When the Taliban took control of Afghanistan in August of 2021, after two decades of U.S. and foreign control, one of the first things they did was place restrictions on women. A woman being educated, earning a degree or certification, working outside of the home, earning her own money, seeing customers or clients or patients, having the esteem and respect afforded to different professions culturally and socially, all of it is anathema to the Taliban. It reflects so-called “Western values” of equality and autonomy and freedom for women, and this is in stark contrast to Talibani religious and cultural views.

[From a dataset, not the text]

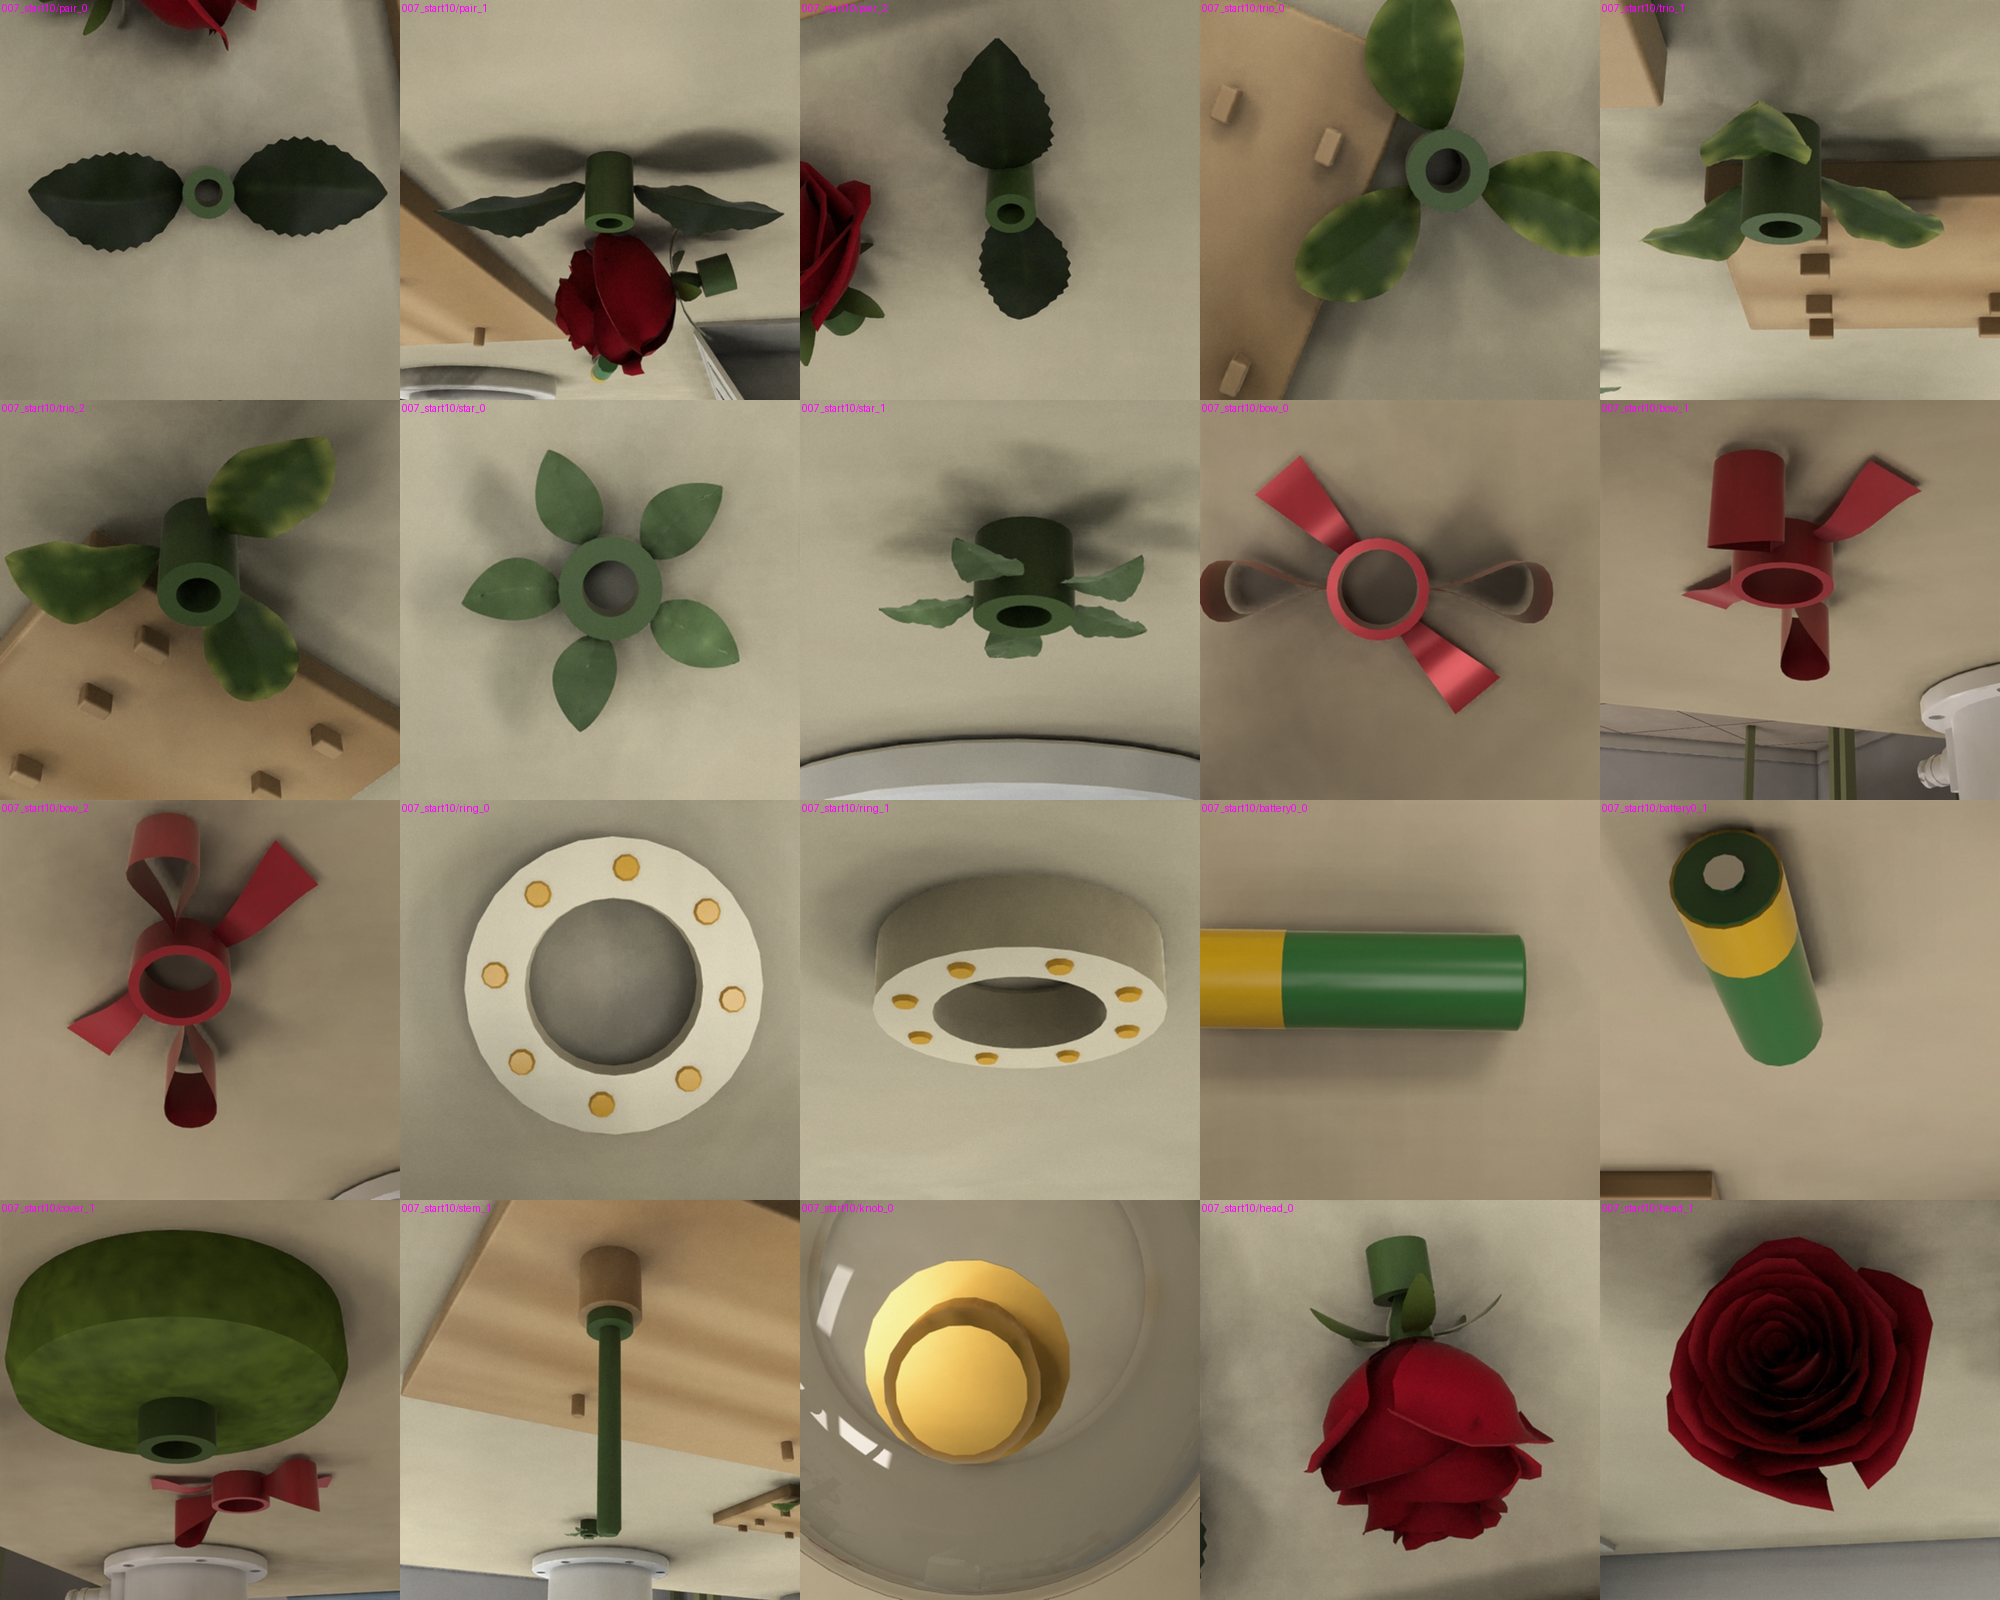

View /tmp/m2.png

The restrictions on women significantly impacted female healthcare practitioners – doctors, nurses, researchers, midwives, and more. Whether by Taliban decree, prevailing and stubborn cultural norms, or local decision, women in healthcare were effectively locked out of it. Travel restrictions stated a woman could not travel beyond a 45 mile radius without a male guardian, but women were routinely beaten (and worse) for traveling very short distances away from home, and word of this had a very chilling effect on women deciding to step out of their homes. The rule that women’s faces must be covered in public was also horrendous to professional Afghan women who had lived their lives in much of the country for 20 years without such rules. Economic instability largely due to international sanctions also played a role in the space women would occupy in Taliban-ruled Afghanistan.
Many professional Afghan women fled the country in the days and months following U.S. withdrawal. They sought resettlement in countries like the United States, Canada, and England, and preferred to stay in refugee camps in intermediary countries rather than return. This included Afghan doctors and nurses. In addition to this hemorrhaging of talent, there are no longer any graduating classes of doctors, nurses, or midwives. This loss from both ends is certain to have long-lasting ramifications, and Afghan women and girls will die as a result.
For those women that remain, the current environment does not allow them to practice before. In the weeks following their rise to power, the Taliban proclaimed that they wanted women to be able to return to work, and were going to train women doctors to be able to see women patients.
This supposed measure has done very little to change the grim landscape of accessing medical care that Afghan women and girls face. Due to the restrictions on travel and attire, many female doctors and nurses do not feel safe leaving the house. Many who did work under the previous administration no longer enjoy the support of a male guardian and must now stay home because that family member does not wish them to resume their former professional lifestyle.
Others who are still managing to work, such as in hospitals run by Doctors Without Borders, report regular harassment. Taliban officials have been reported to regularly show up at hospitals and demand that medical staff remove their uniforms and wear more traditional Afghan/Islamic dress. When doctors and nurses refuse, they are beaten, arrested, fired, and worse. Repeated protests by Afghan women doctors and nurses have not achieved the results hoped for, either. The few who persist and still see patients regularly have to do so under the watchful gaze of that patient’s male guardian, which restricts the flow of information as Afghan women and girls may not be comfortable sharing their needs and concerns in full within earshot of a male guardian, especially if that guardian is abusive. Many men refuse to see female doctors out of fear of harassment by Taliban themselves, and this further reduces the space a female Afghan medical practitioner may occupy in this new-old Afghanistan.
Because information about Afghanistan is limited now, it is unclear how many women are currently working in medicine in the country. But the information that does flow, through Afghans themselves and NGOs and journalists and others trying to preserve vital infrastructure in the challenged country, shows that the situation is dire.